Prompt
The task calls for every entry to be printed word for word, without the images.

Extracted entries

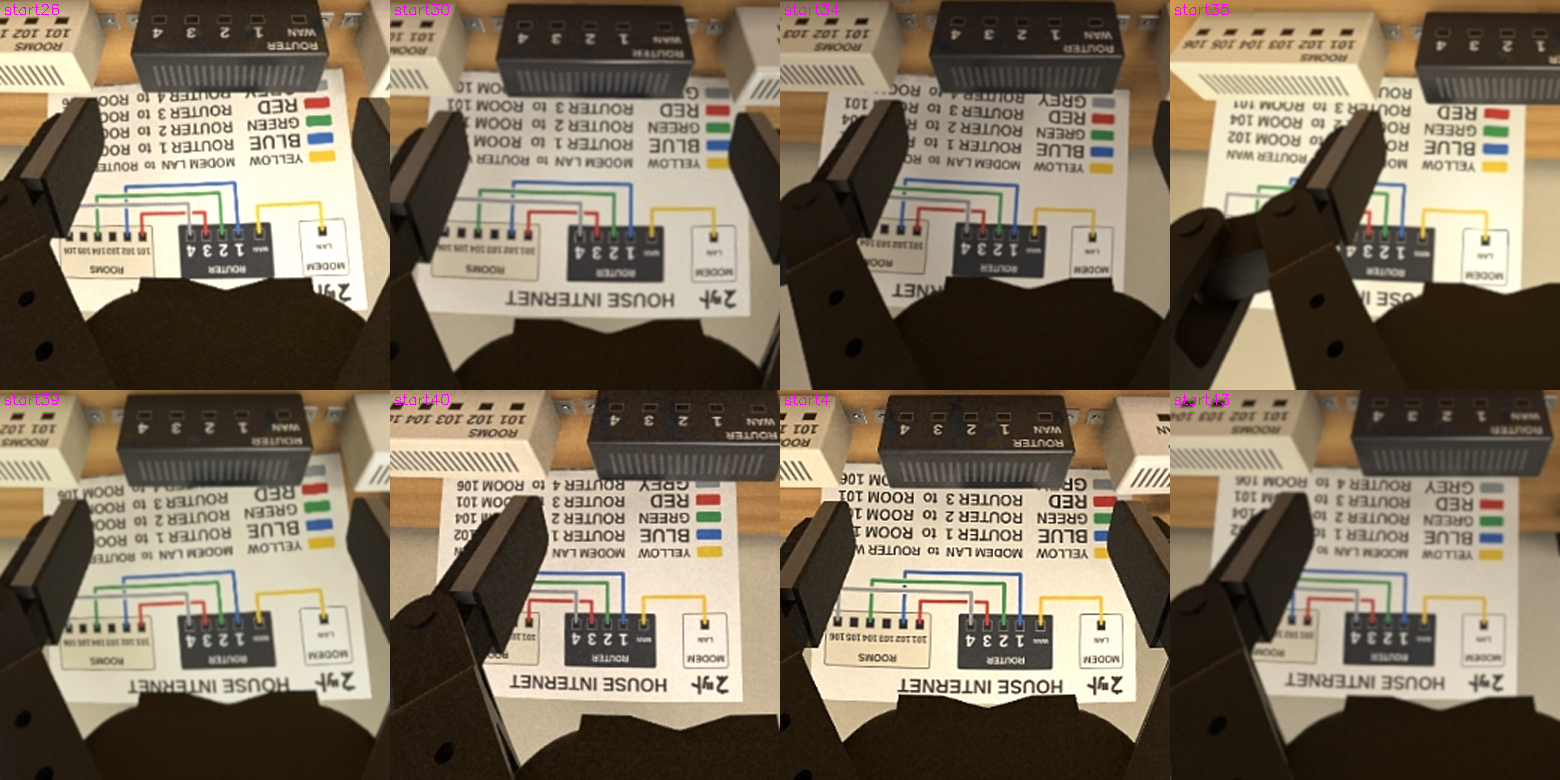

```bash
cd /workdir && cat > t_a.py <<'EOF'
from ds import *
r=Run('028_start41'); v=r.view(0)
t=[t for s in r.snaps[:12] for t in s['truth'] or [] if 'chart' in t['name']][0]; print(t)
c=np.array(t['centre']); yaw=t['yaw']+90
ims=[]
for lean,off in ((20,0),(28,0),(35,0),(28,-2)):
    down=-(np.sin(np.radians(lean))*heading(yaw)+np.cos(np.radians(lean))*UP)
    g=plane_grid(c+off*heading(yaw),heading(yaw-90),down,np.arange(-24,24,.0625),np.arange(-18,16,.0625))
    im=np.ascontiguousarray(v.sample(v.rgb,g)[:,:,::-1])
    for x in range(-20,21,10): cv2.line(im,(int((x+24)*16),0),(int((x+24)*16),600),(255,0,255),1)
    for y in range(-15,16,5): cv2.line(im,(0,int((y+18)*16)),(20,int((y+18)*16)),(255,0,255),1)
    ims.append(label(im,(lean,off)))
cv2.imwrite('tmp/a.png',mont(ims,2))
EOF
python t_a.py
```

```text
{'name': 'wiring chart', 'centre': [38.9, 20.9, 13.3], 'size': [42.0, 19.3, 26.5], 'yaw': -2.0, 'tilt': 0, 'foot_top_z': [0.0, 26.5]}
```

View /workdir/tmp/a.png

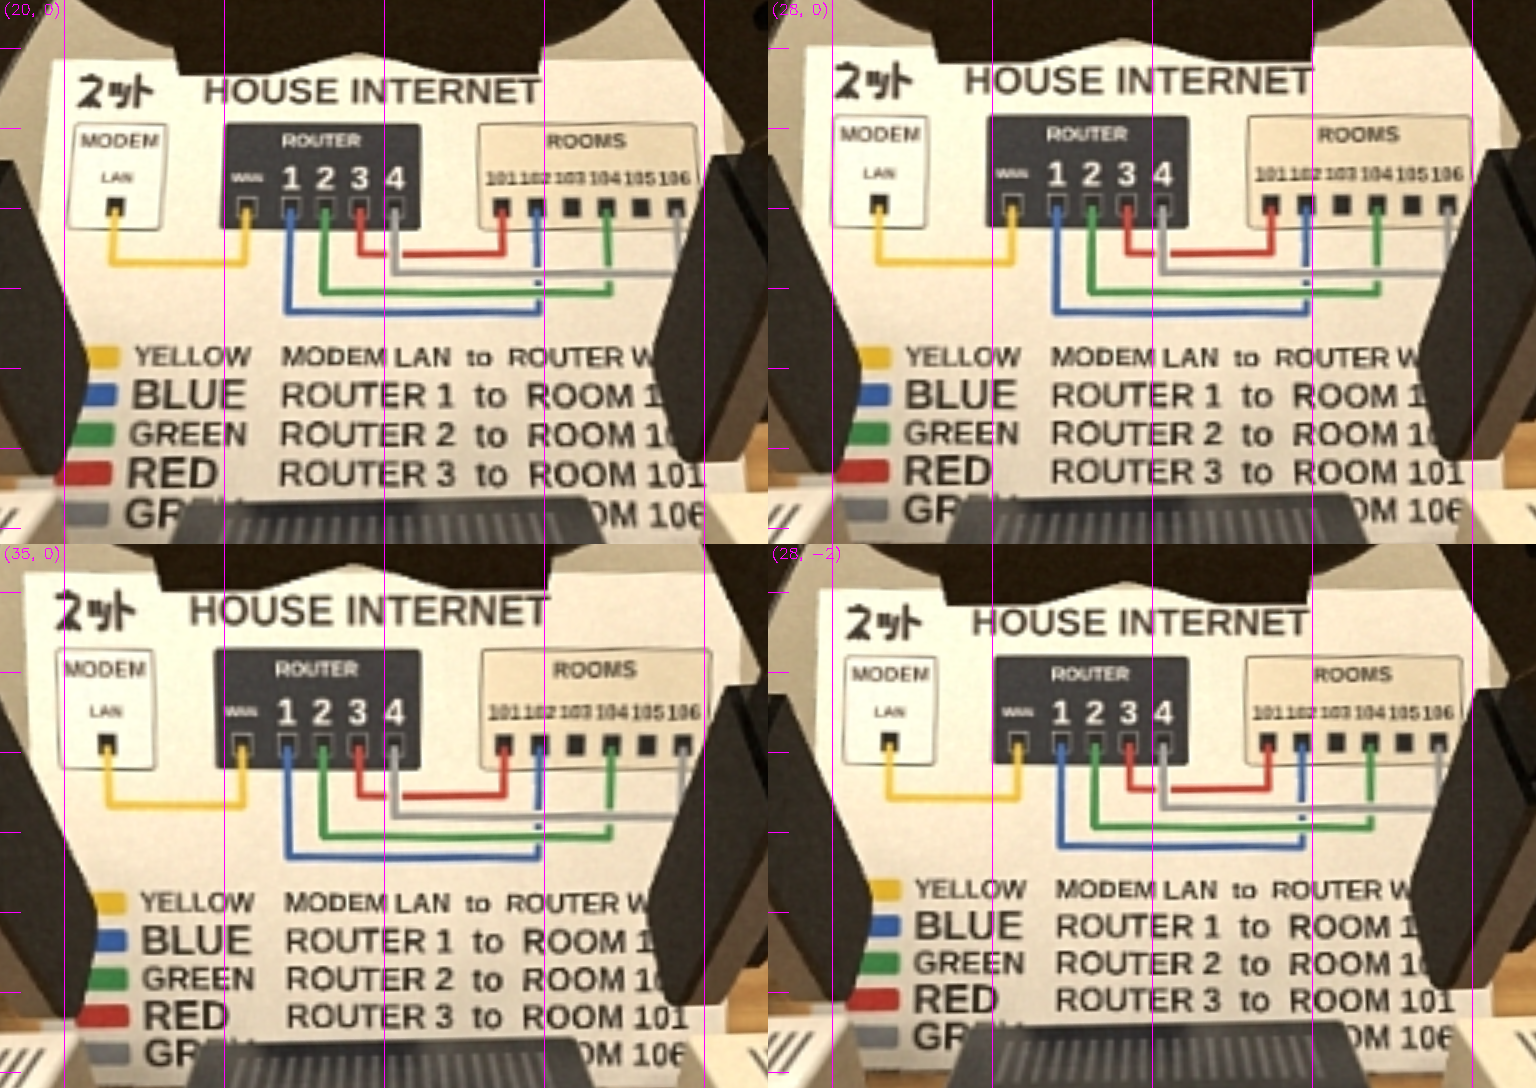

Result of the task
```bash
cd /workdir && cat > t_a.py <<'EOF'
from ds import *
r=Run('028_start41'); v=r.view(0)
t=[t for s in r.snaps[:12] for t in s['truth'] or [] if 'chart' in t['name']][0]; print(t)
c=np.array(t['centre']); yaw=t['yaw']+90
ims=[]
for lean,off in ((20,0),(28,0),(35,0),(28,-2)):
    down=-(np.sin(np.radians(lean))*heading(yaw)+np.cos(np.radians(lean))*UP)
    g=plane_grid(c+off*heading(yaw),heading(yaw-90),down,np.arange(-24,24,.0625),np.arange(-18,16,.0625))
    im=np.ascontiguousarray(v.sample(v.rgb,g)[:,:,::-1])
    for x in range(-20,21,10): cv2.line(im,(int((x+24)*16),0),(int((x+24)*16),600),(255,0,255),1)
    for y in range(-15,16,5): cv2.line(im,(0,int((y+18)*16)),(20,int((y+18)*16)),(255,0,255),1)
    ims.append(label(im,(lean,off)))
cv2.imwrite('tmp/a.png',mont(ims,2))
EOF
python t_a.py
```

```text
{'name': 'wiring chart', 'centre': [38.9, 20.9, 13.3], 'size': [42.0, 19.3, 26.5], 'yaw': -2.0, 'tilt': 0, 'foot_top_z': [0.0, 26.5]}
```

View /workdir/tmp/a.png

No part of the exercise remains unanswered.